Arthur no se movió. Ella insistió en que fuera a buscarla, diciéndole que no tenía por qué tener miedo. Si Lili había metido toda su vida en una maleta, sin duda era para que un día su hijo supiese quién había sido. Ella no lo había querido para que viviera con el recuerdo de una imagen.

– El riesgo de amar es amar tanto los defectos como las cualidades, porque son indisociables. ¿De qué tienes miedo? ¿De juzgar a tu madre? No tienes alma de juez. No puedes fingir que el contenido de la maleta no existe, estás infringiendo su ley… ¡Te lo dejó para que lo sepas todo sobre ella, para prolongar lo que el tiempo no le dejó hacer, para que la conozcas de verdad, no sólo como niño, sino con tus ojos y tu corazón de hombre!

Arthur reflexionó unos instantes en lo que Lauren acababa de decirle. Se levantó sin dejar de mirarla, fue al despacho y abrió el famoso armario. Contempló la pequeña maleta negra que había ante él, sobre un estante, la agarró de la gastada asa y arrastró todo aquel pasado hacia el presente. De vuelta en el saloncito, se sentó en el suelo junto a Lauren y los dos se miraron como dos niños que acabaran de encontrar el tesoro de Barbarroja. Tras haber recobrado el aliento, empujó los dos pestillos y la tapa se abrió. La maleta rebosaba de sobres de todos los tamaños llenos de cartas y fotos; también había pequeños objetos: un avioncito de pasta de sal que Arthur había hecho un año para el Día de la Madre, un cenicero de arcilla con motivo de una Navidad, un collar de conchas de origen desconocido, su cuchara de plata y sus zapatitos de bebé.

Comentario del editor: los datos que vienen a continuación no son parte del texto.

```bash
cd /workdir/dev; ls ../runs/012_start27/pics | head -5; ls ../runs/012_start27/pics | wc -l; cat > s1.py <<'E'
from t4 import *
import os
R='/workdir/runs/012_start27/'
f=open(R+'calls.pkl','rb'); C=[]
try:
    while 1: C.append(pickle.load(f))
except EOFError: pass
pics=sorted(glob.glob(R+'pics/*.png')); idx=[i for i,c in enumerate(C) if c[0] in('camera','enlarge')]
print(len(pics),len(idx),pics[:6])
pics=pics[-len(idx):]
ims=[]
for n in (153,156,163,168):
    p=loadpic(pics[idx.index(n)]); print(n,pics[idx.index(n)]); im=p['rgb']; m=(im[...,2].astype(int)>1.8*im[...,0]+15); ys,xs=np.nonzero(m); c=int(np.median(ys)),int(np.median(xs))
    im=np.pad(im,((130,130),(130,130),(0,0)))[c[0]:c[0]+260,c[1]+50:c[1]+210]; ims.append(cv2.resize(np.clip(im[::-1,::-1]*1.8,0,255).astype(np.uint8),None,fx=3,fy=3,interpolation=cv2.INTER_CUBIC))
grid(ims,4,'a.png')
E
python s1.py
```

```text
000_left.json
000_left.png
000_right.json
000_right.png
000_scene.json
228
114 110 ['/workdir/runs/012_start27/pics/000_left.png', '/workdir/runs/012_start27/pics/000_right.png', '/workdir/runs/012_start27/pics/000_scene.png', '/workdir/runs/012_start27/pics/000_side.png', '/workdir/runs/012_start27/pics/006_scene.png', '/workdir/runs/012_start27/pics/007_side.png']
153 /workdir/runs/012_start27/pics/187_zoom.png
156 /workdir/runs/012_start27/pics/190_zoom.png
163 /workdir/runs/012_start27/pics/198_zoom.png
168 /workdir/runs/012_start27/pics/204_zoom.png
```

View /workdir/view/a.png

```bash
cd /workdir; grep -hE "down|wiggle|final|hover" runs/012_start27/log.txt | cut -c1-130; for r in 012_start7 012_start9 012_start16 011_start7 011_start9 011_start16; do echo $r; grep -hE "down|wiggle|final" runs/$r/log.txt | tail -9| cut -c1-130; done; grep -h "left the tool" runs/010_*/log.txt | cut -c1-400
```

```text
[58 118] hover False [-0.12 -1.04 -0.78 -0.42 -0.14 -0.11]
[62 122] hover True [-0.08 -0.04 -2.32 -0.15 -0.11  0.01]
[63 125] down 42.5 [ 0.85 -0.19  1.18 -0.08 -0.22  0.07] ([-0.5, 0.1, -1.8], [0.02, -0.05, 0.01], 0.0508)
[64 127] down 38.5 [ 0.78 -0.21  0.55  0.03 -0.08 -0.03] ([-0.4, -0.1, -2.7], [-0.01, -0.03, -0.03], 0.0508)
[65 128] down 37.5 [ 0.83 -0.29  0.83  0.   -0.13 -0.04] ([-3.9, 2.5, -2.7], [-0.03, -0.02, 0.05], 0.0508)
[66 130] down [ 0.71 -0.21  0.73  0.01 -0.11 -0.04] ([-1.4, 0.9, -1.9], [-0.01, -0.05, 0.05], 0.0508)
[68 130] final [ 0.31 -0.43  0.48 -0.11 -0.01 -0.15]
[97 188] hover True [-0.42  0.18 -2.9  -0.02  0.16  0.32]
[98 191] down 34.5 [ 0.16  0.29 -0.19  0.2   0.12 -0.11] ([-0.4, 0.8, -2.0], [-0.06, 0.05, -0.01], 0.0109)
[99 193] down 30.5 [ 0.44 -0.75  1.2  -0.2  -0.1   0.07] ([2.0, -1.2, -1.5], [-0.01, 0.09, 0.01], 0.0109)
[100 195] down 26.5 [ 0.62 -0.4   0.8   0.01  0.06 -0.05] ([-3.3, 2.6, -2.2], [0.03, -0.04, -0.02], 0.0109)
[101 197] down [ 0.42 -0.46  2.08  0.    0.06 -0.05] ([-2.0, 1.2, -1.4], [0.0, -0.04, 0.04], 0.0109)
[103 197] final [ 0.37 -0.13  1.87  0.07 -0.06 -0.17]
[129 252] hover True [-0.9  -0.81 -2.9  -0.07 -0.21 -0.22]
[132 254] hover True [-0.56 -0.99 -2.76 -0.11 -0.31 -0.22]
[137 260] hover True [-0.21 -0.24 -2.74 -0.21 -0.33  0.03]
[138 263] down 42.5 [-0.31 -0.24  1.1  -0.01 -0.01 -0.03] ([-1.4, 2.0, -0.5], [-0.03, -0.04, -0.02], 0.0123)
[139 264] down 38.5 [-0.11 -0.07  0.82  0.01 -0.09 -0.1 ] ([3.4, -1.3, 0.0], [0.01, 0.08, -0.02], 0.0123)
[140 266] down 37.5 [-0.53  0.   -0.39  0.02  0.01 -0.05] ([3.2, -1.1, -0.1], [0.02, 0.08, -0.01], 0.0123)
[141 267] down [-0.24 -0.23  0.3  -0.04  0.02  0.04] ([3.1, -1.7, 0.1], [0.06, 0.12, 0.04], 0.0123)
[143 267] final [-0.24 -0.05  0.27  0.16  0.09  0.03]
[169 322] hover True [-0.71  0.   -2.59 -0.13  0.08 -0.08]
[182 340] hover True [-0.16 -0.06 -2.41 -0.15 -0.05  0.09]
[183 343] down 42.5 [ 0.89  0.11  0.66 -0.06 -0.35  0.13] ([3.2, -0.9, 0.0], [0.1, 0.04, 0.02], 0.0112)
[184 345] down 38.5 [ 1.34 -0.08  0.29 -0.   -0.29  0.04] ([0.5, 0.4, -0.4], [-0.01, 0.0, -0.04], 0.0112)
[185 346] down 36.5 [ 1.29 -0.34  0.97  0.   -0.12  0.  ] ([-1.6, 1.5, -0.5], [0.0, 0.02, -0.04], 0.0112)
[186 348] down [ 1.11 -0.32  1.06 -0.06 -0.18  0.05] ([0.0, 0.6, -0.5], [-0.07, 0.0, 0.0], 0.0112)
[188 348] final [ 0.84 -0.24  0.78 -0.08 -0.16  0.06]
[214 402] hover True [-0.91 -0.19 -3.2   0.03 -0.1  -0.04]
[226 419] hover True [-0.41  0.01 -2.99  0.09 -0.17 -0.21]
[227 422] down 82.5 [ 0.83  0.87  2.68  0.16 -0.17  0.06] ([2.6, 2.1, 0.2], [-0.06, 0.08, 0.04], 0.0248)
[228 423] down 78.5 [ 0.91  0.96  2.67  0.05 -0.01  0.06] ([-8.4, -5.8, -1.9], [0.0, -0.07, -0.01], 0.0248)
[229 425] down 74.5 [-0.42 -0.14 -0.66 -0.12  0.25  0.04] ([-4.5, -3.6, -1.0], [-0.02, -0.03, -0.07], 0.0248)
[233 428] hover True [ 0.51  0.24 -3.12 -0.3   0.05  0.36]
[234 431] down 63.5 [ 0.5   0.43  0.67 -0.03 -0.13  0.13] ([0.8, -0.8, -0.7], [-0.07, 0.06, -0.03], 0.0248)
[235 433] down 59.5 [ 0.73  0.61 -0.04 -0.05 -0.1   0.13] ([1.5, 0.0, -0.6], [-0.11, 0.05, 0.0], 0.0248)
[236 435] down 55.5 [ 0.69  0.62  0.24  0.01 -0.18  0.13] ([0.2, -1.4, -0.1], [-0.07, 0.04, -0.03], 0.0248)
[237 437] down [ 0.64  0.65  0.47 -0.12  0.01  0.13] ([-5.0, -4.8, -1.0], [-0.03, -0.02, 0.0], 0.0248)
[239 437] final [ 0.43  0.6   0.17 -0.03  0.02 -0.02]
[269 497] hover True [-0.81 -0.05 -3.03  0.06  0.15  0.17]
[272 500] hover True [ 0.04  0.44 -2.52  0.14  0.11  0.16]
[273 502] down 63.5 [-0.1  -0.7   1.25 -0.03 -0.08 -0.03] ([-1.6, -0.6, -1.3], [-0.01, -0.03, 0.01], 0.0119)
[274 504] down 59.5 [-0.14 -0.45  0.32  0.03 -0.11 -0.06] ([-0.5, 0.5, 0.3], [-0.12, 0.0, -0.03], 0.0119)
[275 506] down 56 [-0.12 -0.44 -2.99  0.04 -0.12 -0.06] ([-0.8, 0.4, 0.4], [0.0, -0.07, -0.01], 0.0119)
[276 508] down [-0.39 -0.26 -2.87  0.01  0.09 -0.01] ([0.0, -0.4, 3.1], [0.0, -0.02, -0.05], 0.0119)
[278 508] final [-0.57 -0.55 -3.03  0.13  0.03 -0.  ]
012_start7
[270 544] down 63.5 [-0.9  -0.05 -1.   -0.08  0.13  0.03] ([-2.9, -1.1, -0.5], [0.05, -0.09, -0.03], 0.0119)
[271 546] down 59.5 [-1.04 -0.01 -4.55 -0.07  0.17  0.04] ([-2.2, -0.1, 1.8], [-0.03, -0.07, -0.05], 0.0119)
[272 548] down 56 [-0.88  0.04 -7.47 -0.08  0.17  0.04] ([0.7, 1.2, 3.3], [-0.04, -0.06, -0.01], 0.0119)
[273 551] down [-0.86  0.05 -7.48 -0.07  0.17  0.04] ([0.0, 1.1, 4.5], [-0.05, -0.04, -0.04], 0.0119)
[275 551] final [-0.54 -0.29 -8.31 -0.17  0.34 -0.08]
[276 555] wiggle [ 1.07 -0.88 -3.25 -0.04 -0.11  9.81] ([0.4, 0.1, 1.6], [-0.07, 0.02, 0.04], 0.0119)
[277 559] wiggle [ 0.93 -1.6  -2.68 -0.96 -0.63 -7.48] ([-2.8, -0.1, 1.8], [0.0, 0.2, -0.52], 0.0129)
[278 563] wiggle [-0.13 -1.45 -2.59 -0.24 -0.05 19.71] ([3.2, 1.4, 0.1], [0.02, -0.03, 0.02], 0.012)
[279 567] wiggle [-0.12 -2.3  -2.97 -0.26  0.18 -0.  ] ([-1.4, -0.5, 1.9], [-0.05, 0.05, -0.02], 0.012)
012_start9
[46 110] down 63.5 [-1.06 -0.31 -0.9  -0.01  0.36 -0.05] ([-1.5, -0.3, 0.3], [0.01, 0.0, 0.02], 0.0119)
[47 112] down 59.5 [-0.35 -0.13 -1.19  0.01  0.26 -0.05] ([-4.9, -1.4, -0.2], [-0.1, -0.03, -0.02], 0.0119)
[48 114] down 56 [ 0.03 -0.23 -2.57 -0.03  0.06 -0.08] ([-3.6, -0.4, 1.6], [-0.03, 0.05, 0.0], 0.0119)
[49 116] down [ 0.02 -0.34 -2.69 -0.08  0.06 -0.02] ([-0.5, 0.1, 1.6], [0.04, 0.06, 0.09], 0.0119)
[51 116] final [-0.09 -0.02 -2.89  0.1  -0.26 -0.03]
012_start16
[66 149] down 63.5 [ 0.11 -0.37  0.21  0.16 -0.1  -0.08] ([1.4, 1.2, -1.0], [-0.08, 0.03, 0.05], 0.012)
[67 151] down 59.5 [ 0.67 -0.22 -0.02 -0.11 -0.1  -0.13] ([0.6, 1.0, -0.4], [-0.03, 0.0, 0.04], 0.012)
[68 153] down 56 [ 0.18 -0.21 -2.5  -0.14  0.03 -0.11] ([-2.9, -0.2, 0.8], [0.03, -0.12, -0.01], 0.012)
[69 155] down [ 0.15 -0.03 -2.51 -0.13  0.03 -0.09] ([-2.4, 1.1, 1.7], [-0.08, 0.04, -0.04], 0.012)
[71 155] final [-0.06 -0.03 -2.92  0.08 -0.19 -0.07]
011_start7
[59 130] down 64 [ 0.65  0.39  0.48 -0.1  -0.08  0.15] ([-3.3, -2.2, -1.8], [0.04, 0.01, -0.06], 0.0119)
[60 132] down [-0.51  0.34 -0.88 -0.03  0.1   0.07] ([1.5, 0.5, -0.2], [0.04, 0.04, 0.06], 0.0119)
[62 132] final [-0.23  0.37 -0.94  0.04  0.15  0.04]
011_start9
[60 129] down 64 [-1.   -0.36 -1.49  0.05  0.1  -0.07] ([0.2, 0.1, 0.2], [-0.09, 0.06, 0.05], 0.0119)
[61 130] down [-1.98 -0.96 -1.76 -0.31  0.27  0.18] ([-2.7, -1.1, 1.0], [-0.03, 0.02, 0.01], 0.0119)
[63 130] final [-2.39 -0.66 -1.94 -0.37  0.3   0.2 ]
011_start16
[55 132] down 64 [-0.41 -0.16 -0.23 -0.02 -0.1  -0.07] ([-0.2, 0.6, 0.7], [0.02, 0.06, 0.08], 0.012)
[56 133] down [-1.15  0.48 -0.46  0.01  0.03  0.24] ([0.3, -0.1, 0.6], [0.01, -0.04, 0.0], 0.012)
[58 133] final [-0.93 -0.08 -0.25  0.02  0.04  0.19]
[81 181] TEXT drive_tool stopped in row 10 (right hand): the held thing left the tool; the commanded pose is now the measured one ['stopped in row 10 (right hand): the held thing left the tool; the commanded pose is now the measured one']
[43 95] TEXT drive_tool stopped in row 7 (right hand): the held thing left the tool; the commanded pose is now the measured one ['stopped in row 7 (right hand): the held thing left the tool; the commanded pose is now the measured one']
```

Una auténtica cueva de Alí Baba. En el interior de la tapa había una carta doblada y cerrada con una grapa. Lili había escrito el nombre de Arthur en grandes letras. Él la abrió.

Querido Arthur:

Por fin estás en tu casa. El tiempo cura todas las heridas, aunque nos deje algunas cicatrices. En esta maleta encontrarás todos mis recuerdos, los que tengo de ti y los de antes de que nacieras, todos los que no pude contarte porque todavía eras pequeño. Descubrirás a tu madre con otra mirada, te enterarás de muchas cosas; porque, además de ser tu madre, he sido una mujer, con mis miedos, mis dudas, mis fracasos, mis pesares y mis victorias. Para darte todos los consejos que te prodigaba, fue preciso también que me equivocara, cosa que me sucedió con frecuencia. Los padres son montañas que uno se pasa la vida escalando, sin saber que un día nosotros representaremos su papel.

No hay nada más complejo que educar a un hijo. Te pasas la vida entera dando todo lo que crees que es justo y sabiendo al mismo tiempo que estás constantemente equivocándote. Pero, para la mayoría de los padres, todo es amor, aun cuando a veces no se puede evitar cierto egoísmo. La vida no es un sacerdocio. El día que cerré esta pequeña maleta, temí decepcionarte. No te dejé tiempo de emitir juicios de adolescente. No sé qué edad tendrás cuando leas esta carta. Te imagino un apuesto joven de treinta años, tal vez un poco mayor. ¡Cómo me hubiera gustado vivir todos esos años a tu lado! Si supieras lo vacía que me deja la idea de no volver a verte por la mañana cuando abras los ojos, de no volver a oír el sonido de tu voz cuando me llames… Pensarlo me hace más daño que la enfermedad que me lleva tan lejos de ti.